Authors: Eliezer Gurarie <[email protected]>
Maintainer: Eliezer Gurarie <[email protected]>
License: Unlimited
Version: 1.3.2
Built: 2024-10-29 04:31:31 UTC
Source: https://github.com/eligurarie/bcpa

Help Index


Behavioral Change Point Analysis

Description

A collection of functions that allows one to perform the behavioral change point analysis (BCPA) as described by Gurarie et al. (2009, Ecology Letters, 12: 395-408). The key features are estimation of discrete changes in time-series data, notable linear and turning components of gappy velocity times series extracted from movement data.

Details

For more movement-appropriate change point analysis, users are encouraged to apply correlated velocity change point analysis as implemented in the smoove package (as of this writing on GitHub at https://github.com/EliGurarie/smoove) which implements methods described in Gurarie et al. 2017.

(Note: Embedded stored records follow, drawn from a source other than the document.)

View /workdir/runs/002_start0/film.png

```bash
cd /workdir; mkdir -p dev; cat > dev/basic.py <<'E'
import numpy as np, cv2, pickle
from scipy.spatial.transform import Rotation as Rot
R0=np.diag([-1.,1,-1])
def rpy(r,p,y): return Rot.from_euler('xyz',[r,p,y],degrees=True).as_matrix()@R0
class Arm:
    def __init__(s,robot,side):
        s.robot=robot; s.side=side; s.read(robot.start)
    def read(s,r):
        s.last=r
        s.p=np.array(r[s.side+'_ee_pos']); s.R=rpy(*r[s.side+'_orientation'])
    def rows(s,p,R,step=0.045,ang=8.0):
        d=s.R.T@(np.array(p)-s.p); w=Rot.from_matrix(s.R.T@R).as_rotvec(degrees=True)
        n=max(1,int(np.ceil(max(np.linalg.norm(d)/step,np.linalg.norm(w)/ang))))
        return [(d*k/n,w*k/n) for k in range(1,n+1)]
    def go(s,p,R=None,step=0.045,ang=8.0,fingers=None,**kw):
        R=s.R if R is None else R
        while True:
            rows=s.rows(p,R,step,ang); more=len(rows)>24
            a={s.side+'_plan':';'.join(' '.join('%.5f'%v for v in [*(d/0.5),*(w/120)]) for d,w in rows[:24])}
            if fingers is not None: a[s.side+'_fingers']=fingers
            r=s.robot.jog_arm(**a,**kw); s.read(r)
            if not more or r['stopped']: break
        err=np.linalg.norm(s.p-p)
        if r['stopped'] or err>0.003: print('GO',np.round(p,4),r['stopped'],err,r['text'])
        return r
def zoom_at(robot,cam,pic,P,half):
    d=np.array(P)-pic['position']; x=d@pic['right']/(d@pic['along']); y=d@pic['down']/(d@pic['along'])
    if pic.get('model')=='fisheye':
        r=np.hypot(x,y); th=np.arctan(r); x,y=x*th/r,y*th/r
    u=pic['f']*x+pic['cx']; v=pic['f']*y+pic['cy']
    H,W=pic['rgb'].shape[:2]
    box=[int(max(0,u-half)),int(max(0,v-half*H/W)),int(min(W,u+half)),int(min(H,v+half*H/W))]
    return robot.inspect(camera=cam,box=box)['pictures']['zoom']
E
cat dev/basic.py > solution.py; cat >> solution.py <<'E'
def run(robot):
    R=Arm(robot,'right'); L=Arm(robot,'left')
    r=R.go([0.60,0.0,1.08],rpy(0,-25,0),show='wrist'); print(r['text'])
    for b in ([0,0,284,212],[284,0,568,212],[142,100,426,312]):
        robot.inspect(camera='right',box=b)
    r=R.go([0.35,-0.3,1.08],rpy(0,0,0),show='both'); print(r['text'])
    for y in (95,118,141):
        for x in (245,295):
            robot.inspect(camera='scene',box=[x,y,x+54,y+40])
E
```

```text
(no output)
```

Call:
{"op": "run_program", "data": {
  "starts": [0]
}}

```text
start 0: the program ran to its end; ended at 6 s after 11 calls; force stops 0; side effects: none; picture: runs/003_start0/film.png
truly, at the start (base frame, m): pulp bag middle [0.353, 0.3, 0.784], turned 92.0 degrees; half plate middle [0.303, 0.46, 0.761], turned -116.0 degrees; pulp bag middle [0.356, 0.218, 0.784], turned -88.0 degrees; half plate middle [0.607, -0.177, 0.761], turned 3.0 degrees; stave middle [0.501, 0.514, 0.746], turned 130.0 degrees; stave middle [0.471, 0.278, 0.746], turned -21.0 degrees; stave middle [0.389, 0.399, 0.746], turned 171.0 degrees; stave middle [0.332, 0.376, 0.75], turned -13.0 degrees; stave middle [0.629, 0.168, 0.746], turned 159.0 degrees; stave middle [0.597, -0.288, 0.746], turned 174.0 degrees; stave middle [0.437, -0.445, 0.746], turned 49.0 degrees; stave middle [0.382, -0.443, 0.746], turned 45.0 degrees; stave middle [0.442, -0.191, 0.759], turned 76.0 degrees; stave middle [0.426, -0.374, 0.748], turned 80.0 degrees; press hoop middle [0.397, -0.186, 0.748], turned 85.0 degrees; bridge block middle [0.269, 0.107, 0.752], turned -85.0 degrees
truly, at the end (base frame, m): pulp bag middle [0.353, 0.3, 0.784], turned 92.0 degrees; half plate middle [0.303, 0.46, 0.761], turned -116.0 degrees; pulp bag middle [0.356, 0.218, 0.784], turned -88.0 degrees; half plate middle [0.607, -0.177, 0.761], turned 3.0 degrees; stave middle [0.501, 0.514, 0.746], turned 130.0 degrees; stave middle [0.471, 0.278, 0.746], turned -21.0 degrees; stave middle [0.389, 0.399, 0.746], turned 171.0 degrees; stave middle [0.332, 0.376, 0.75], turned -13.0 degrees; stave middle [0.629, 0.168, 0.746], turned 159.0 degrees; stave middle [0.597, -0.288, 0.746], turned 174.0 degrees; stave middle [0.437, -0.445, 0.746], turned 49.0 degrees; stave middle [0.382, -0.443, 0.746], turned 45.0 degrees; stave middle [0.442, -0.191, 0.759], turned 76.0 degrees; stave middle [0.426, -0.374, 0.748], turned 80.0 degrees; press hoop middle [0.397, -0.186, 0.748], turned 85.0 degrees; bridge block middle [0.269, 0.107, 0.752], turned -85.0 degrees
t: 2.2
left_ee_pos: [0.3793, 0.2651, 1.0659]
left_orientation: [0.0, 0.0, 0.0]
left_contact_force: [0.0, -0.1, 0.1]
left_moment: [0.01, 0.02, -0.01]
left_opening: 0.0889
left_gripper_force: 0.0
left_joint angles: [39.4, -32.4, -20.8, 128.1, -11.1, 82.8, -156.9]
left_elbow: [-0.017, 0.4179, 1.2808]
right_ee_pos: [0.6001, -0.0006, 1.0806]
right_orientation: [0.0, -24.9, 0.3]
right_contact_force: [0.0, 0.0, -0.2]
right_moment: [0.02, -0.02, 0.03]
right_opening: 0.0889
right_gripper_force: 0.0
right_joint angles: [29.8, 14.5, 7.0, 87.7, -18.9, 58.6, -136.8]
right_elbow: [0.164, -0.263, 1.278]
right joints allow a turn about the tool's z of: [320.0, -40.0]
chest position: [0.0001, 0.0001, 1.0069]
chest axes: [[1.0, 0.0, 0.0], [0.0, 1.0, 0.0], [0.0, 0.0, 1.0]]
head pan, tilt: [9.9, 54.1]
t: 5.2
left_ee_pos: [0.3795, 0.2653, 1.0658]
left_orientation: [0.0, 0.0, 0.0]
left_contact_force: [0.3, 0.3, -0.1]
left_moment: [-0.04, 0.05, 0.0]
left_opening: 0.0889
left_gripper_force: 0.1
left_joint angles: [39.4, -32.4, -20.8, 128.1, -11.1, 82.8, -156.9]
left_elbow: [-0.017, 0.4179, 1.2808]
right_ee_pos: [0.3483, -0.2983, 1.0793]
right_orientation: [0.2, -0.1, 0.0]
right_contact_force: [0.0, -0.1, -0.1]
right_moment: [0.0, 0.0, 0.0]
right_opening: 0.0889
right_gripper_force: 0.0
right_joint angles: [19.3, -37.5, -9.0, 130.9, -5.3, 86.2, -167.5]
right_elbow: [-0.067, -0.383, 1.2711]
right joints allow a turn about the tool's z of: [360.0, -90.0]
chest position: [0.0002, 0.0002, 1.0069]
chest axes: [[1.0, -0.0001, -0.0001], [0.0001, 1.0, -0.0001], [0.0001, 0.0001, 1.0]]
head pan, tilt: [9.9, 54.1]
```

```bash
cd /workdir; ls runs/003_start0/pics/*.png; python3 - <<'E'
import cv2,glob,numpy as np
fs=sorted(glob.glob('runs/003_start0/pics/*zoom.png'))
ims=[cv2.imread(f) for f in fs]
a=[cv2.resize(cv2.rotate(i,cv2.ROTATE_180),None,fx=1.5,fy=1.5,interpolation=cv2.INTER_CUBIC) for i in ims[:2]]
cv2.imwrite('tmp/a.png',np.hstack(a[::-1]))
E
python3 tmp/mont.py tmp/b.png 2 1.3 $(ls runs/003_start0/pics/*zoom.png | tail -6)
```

There is a fairly detailed vignette - type in vignette("bcpa"), and an updated vignette vignette("UnivariateBCPA") with a univariate example. The key analysis function is WindowSweep, and reading its documentation is a good way to start using this package.

WindowSweep uses a suite of functions that might be useful for more narrow analysis. These functions are all available and documented, and are listed here hierarchically, from the most fundamental to the most complex:

  • GetRho maximizes the likelihood to estimate autocorrelation rho or characteristic time-scale tau.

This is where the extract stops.